Auf dem Musikmarkt werden Flatrates immer wichtiger. Wie reizvoll sind perspektivisch Medien-Flatrates, die Buch, Film und Musik umfassen?
Endkunden könnten daran sicher Gefallen finden, aber ich sehe bisher nicht, wie ein Flatrate-Modell aussehen könnte, das auch für Autoren und Verlage gerecht und reizvoll ist. Dennoch werden sich auch im E-Book-Bereich zusätzliche Geschäftsmodelle durchsetzen. Was die Vielfalt dieser Modelle angeht, ist die Musikindustrie der Buchindustrie aktuell noch weit voraus. 
Aufgrund des anderen Charakters des Mediums Buch können dies aber auch andere Modelle sein. Neben Ansätzen im E-Book-Ausleihe (Skoobe und Co.) finde ich auch z.B. auch Modelle à la Total BooX interessant, bei denen ein Buch nach Lesefortschritt bezahlt wird.
Die Fragen stellte Daniel Lenz

Kommentare

1 Kommentar zu "Aus der Not geborene Zweck-Partnerschaft"

  1. Sehr geehrte E-Book-Expertin, liebe Redaktion,

    Sie schreiben: „iBooks nutzt Epub, dennoch können Endkunden im iBookStore erworbene Bücher nur auf Geräten der Firma aus Cupertino lesen.“

    Das ist leider nicht wirklich korrekt. Wie Sie völlig richtig schreiben, nutzt iBooks einen offenen Standard (ePub). Sofern Bücher ohne DRM (Kopierschutz) in den iBookStore eingestellt werden, können die beim o.g. Konzern erworbenen E-Books daher auch auf jedem Lesegerät, welches ePub verarbeitet, gelesen werden! DRM ist seitens des Unternehmens aus Cupertino nicht obligatorisch, sondern fakultativ. D.h. die Entscheidung, ob ein Titel mit oder ohne DRM veröffentlicht wird, obliegt einzig und allein dem Verlag/Rechteinhaber.

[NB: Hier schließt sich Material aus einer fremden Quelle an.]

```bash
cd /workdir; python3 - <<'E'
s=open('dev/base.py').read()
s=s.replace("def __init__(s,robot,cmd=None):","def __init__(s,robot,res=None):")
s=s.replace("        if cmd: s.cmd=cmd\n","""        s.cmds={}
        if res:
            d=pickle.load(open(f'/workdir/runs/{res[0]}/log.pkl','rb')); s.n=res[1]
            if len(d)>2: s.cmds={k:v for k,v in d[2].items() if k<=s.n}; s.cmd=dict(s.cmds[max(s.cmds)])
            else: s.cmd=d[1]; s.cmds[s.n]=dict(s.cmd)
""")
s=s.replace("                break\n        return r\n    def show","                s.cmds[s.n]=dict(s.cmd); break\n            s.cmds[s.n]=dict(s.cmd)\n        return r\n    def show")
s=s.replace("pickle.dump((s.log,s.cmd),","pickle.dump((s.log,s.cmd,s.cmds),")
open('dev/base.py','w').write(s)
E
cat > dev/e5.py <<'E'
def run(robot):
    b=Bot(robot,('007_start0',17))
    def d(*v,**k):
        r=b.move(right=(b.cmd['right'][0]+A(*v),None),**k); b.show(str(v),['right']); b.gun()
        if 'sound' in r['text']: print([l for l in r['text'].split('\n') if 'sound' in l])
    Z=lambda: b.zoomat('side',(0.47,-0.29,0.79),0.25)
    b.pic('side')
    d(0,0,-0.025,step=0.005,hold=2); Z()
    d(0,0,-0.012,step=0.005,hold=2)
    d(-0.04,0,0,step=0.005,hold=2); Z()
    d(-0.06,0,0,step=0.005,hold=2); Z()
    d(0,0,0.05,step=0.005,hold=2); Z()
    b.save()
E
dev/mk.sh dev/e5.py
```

    Mit freundlichen Grüßen, K.L.

    P.S. Es gibt bereits einige Verlage, die sich gänzlich gegen DRM oder für ein „weiches“ DRM entscheiden (darunter auch ein prominenter deutscher Publikumsverlag) und dem Nutzer damit alle Freiheiten in Bezug auf das von ihm genutzte Endgerät lassen. Anzumerken bleibt allerdings, dass der Nutzer im iBookStore leider (noch) nicht erkennen kann, ob ein E-Book mit DRM ausgezeichnet ist. D.h. er muss sich zuvor anderweitig informieren.